So it's been a while since I've joined up for Friday Confessional - but I feel I'm feeling a doze of honesty this morning! (Rissy this is the conffesional I link up with sometimes!)
I confess that I took a drug test this morning and I'm terrified that I might fail. No....I'm not a drug user. In fact, I've never done drugs in my life. I'm a little too paranoid for all the jazz. But still...the anxious control freak in me is terrified that the lab might mix up my test results with someone else and my new company will pull my offer because I failed my drug test. Yes...I'm the kind of person that worries about these things. Plus...there were some *sketchy* looking people in the waiting room at the drug test center. Oh and the name of the center I tested at is STD Testing Center. (I kid you not!) Fail.....
I confess that I'm a little emotional about today being my last day at my job. I've had such a great 13 months here. I've learned so much and been blessed with amazing mentors. I've developed some true friendships. It will be sad not to see these people everyday. Despite the fact that I am thrilled about this new opportunity, I'm a little sad to walk away from my current employer. I keep trying to remind myself when one door closes.....
I confess that I'm super nervous about my first day at the new job on Monday. I've got my outfit picked out, got the quickest route to work mapped out, got my game face on - but still, I've never been great at change.
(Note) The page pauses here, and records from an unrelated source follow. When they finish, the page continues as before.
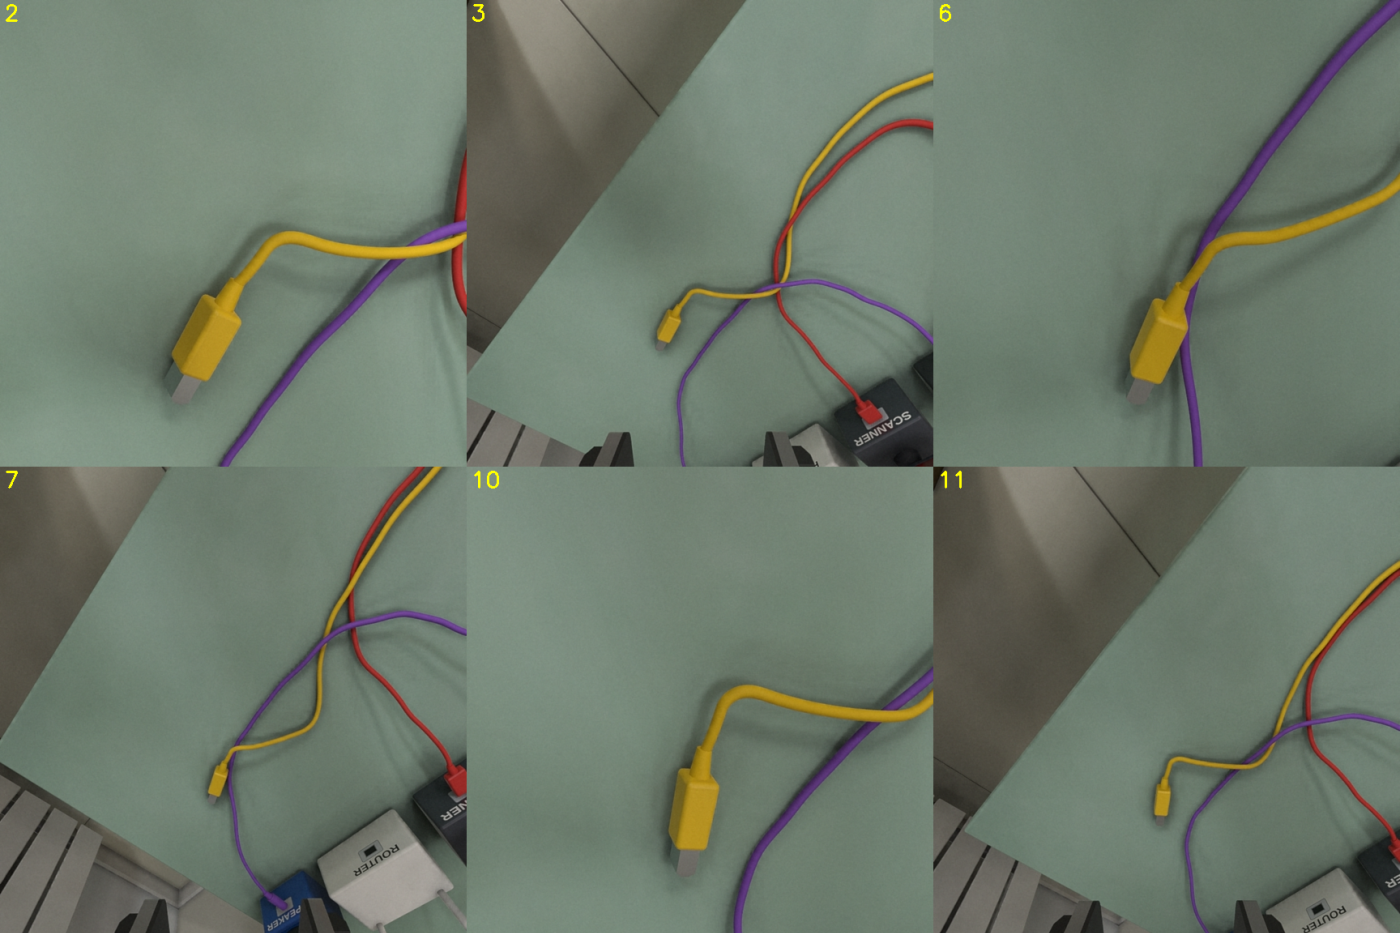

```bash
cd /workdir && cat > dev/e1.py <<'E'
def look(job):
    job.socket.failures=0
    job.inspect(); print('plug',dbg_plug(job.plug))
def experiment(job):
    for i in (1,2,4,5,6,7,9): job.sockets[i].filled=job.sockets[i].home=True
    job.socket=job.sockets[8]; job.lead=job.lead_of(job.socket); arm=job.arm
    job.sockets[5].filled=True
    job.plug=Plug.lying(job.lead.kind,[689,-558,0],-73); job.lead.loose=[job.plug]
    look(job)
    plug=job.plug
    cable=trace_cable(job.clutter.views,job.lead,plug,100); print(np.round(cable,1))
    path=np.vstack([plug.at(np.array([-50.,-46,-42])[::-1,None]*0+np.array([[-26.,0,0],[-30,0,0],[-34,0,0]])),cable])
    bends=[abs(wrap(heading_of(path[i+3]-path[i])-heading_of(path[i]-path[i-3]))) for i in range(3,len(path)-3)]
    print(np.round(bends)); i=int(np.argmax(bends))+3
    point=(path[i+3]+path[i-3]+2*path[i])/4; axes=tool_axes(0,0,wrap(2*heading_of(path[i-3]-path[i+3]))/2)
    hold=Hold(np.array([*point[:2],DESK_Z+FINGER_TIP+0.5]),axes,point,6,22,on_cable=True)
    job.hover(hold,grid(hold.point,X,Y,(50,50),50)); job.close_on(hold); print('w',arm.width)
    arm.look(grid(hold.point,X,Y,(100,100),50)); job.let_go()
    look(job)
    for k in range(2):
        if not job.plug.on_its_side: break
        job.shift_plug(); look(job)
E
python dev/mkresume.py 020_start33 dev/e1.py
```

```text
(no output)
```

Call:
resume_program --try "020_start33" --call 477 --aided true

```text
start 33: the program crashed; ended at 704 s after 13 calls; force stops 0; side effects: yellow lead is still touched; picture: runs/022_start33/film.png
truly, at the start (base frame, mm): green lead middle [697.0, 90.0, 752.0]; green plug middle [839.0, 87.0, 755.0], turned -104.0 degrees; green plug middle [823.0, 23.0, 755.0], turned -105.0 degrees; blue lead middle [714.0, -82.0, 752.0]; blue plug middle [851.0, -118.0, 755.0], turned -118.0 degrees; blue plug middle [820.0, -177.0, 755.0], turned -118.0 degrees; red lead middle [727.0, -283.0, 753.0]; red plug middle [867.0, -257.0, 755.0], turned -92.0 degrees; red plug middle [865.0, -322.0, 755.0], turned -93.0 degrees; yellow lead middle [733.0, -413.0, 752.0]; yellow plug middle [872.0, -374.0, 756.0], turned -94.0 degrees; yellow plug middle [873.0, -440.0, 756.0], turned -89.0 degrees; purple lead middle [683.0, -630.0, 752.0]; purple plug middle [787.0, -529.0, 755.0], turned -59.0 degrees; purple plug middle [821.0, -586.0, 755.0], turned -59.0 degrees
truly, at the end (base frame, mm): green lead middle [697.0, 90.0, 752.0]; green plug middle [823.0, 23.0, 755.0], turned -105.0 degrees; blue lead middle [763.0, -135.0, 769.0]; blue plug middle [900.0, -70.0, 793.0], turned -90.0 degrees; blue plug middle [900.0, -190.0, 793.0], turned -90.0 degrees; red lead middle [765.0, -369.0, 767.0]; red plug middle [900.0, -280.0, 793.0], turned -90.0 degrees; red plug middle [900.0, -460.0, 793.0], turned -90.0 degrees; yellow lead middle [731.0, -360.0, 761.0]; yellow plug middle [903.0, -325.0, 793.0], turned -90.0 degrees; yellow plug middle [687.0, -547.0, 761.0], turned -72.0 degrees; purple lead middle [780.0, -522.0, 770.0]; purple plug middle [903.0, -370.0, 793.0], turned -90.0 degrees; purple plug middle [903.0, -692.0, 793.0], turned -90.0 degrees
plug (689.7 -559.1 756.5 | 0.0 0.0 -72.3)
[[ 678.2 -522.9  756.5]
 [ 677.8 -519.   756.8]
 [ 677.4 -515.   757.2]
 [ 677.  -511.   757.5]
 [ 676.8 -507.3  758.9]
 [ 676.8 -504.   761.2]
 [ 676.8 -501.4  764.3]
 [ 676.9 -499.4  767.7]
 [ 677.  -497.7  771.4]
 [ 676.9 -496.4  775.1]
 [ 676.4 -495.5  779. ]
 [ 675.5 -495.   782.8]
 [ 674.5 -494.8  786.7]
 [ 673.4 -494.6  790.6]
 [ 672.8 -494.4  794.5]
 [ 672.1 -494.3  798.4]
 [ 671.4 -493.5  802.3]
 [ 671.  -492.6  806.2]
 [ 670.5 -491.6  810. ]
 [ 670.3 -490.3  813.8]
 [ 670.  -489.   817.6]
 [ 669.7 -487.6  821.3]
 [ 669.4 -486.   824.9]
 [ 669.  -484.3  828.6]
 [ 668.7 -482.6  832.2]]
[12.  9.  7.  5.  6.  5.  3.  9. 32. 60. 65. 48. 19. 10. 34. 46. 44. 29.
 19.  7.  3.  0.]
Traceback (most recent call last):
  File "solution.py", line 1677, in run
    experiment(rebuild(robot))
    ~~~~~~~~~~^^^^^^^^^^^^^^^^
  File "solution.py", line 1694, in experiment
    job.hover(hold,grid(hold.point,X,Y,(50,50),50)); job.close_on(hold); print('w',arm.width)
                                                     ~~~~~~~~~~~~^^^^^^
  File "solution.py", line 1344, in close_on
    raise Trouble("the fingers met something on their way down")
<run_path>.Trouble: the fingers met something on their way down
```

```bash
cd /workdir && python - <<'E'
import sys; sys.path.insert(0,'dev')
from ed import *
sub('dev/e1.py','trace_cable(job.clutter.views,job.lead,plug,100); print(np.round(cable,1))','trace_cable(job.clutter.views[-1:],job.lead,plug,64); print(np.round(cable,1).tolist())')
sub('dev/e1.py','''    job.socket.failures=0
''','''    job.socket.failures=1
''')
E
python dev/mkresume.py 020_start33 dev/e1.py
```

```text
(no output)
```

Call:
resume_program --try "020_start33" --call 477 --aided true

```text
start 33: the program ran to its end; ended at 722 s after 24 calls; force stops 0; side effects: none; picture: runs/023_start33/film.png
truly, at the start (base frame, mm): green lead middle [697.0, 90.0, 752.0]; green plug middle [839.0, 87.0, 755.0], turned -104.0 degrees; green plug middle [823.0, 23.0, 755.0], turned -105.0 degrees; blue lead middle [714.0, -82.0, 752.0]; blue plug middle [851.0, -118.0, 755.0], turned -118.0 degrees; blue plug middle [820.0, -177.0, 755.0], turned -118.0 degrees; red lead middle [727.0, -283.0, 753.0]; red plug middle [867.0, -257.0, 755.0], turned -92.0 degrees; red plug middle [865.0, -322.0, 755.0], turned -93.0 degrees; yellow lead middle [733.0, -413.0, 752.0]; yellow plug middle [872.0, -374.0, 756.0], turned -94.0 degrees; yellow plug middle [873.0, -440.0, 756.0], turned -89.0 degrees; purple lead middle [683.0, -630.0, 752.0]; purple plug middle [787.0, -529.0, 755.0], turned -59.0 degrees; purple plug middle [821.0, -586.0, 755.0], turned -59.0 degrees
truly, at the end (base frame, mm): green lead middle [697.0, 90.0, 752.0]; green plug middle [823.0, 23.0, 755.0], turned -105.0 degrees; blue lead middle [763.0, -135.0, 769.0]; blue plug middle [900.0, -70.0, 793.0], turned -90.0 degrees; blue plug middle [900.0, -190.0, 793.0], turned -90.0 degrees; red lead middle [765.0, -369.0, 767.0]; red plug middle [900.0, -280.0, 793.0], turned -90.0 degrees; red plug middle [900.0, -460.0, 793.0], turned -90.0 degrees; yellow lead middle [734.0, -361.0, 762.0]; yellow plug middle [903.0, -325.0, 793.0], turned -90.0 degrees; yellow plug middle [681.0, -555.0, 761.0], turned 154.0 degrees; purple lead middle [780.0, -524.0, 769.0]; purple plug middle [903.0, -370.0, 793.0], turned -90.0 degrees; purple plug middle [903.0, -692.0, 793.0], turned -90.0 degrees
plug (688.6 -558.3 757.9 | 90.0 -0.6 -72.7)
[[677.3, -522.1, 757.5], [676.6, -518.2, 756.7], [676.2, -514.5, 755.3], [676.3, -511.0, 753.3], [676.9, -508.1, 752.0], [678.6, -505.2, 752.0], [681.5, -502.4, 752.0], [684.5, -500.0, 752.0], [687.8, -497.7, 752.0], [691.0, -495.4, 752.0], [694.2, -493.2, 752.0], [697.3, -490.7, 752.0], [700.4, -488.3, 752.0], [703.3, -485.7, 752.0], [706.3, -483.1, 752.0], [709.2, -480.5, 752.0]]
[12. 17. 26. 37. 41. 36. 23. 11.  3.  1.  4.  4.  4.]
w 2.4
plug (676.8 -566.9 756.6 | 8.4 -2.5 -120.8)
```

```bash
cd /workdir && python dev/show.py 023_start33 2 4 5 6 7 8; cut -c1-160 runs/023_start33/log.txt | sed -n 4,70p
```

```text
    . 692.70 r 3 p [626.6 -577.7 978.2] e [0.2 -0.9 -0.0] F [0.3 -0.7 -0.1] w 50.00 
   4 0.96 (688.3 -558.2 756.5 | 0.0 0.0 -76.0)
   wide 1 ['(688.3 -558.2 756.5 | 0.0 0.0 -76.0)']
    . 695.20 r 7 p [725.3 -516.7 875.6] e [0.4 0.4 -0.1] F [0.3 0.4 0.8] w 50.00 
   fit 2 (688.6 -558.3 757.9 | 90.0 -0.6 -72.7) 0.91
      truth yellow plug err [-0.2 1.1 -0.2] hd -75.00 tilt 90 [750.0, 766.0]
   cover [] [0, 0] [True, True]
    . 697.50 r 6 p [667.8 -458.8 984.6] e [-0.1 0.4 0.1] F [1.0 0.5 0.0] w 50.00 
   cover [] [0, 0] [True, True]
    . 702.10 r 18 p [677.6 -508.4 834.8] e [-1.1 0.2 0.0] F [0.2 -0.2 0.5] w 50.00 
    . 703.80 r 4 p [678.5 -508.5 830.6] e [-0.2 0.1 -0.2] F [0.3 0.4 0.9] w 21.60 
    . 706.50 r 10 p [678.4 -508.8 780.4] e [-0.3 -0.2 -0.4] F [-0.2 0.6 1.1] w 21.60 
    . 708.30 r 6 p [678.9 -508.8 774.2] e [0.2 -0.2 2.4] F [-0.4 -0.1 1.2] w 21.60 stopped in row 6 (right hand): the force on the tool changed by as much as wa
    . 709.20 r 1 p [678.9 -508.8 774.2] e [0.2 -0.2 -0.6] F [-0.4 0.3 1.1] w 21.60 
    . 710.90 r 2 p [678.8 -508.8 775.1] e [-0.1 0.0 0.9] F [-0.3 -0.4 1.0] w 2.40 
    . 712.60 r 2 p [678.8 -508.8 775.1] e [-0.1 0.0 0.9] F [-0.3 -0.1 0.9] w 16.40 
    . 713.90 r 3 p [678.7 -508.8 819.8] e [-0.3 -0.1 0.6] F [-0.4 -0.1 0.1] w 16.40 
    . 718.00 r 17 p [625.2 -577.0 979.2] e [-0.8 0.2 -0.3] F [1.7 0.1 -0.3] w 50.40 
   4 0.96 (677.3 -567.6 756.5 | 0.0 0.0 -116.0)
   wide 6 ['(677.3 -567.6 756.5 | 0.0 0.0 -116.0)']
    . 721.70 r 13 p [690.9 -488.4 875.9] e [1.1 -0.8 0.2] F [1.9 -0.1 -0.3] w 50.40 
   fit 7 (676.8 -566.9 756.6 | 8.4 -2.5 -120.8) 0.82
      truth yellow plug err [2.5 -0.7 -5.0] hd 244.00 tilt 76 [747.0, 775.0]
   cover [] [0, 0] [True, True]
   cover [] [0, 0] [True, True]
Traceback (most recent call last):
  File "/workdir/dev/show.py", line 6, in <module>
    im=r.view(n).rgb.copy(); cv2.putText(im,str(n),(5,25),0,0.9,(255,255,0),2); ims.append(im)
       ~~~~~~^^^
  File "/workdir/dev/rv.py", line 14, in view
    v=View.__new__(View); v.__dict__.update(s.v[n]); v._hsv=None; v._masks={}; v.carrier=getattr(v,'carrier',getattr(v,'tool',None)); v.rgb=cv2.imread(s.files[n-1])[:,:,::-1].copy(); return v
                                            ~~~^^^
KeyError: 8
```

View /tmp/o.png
I have tried to kid myself my entire life that I can "roll with the punches" but the older I get the more comical that little white lie becomes.
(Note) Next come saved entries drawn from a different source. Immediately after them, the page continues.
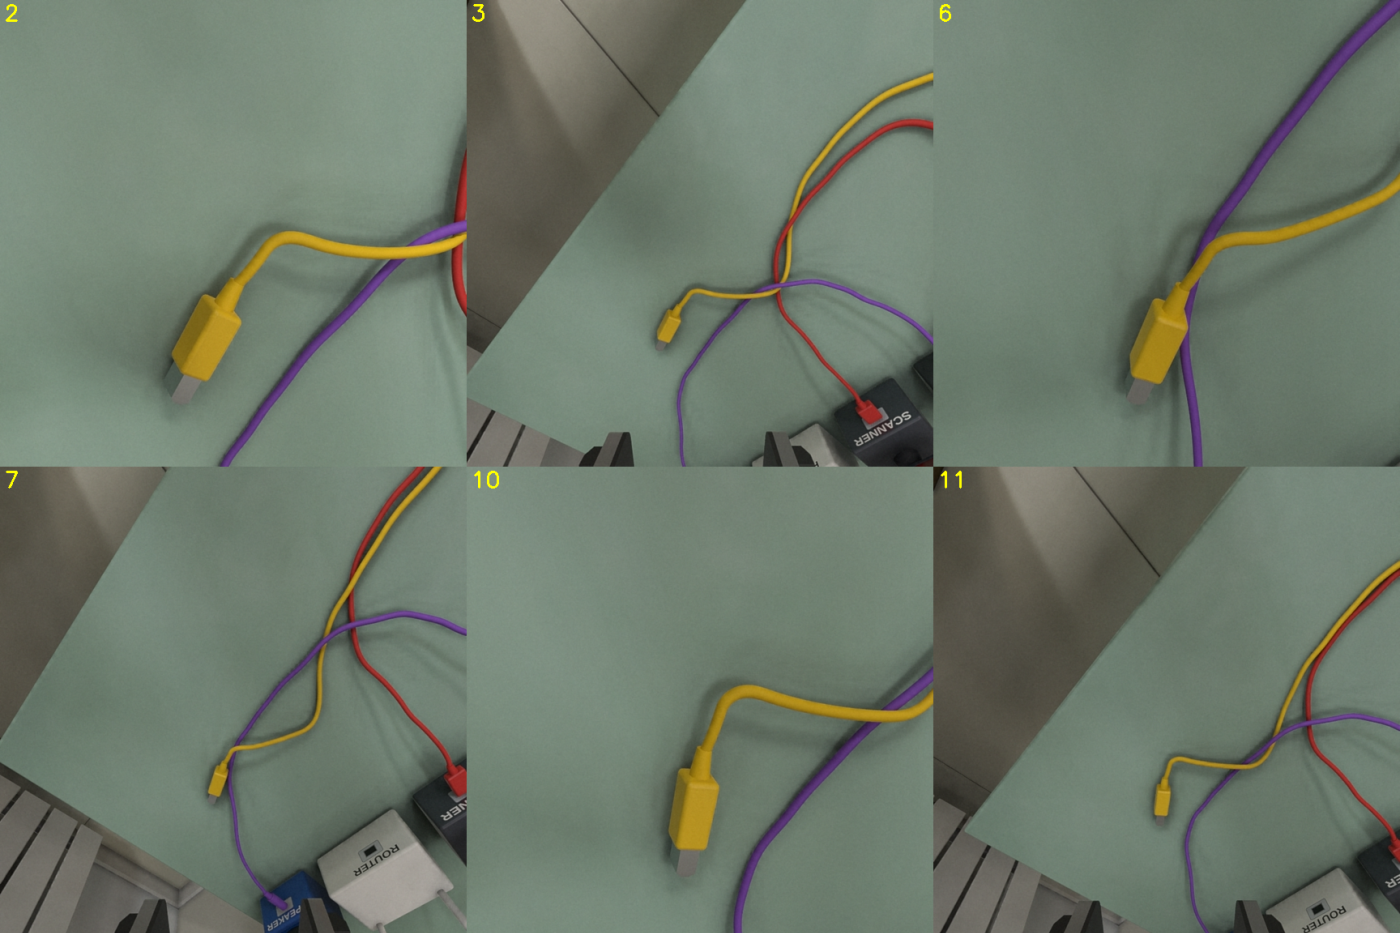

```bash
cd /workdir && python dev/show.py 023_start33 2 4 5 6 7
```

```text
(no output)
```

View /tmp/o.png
I confess that I do not have a perfect marriage. GASP! SHOCK & AWE!!! I know that comes as a surprise to many of you, but it is true, my marriage is not all rainbows and butterflies. I feel the need to confess this for multiple reasons - mainly, just to be real. I have had numerous conversations with bloggers lately ranting about those bloggers who just seem *so perfect*. We all know the kind. And I'm not judging them. If anything, I'm jealous of them. But I just truly wonder how some people can be so flawless. Literally seems like rainbows and butterflies.
After careful review of my blog, I realize that I tend to blog about the good stuff in my marriage and not the bad. To be honest, I'm not a big fan of airing my dirty laundry for the world to see. Also, there really is significantly more good than bad in my relationship. Three years in and I'm still madly in love with this man. He makes me laugh. Makes me feel protected. Makes me feel treasured. I'm so blessed.
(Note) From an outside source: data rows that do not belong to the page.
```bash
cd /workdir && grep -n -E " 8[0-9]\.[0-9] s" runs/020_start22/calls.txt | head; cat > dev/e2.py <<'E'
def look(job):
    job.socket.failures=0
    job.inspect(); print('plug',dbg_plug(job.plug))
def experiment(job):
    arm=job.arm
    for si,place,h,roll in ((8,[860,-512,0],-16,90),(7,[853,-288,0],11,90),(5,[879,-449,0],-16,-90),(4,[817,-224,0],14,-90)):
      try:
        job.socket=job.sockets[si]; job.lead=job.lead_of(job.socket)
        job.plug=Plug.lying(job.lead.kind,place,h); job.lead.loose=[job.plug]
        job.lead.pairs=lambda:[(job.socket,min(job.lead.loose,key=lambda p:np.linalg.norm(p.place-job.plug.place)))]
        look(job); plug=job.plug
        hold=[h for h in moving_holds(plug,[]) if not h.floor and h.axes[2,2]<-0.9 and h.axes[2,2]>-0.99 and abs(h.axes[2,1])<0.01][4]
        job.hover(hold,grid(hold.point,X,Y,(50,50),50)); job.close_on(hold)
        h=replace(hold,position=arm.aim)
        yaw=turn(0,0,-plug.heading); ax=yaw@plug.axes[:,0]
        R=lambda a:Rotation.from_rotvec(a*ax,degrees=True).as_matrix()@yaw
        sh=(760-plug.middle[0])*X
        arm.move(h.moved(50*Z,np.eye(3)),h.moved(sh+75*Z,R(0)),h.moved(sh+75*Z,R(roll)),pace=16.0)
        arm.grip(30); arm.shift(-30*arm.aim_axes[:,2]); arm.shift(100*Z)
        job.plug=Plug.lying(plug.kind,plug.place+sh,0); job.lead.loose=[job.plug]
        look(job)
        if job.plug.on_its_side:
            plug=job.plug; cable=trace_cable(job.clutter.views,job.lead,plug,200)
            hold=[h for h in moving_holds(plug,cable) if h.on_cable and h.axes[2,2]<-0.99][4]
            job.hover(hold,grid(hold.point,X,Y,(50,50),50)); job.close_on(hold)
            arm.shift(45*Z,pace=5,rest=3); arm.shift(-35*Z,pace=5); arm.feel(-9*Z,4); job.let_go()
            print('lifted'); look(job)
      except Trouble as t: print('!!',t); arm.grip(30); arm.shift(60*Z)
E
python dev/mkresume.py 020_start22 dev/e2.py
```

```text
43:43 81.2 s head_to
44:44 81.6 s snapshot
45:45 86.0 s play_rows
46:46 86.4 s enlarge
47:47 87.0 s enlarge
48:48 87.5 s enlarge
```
However, my marriage has it's imperfections, insecurities, and communication issues. We don't fight often, but when we do, we bring the good stuff. We often joke that we could sell tickets to our fights because they are definitely a "main event". That's just a product of our personalities. We are both incredibly passionate, emotional, quick tempered people. We get pissed easily but we forgive even more easily. It's a blessing and curse all in one.
So there you have it. I've been honest. It may seem like rainbows and butterflies - but I've got my flaws. I'm somewhat high maintenance and demanding. I'm slightly neurotic and overbearing. And I won't even get started on my husband's flaws. :) :) We aren't perfect - but we are 100% in love and committed. That's as good as it can get folks!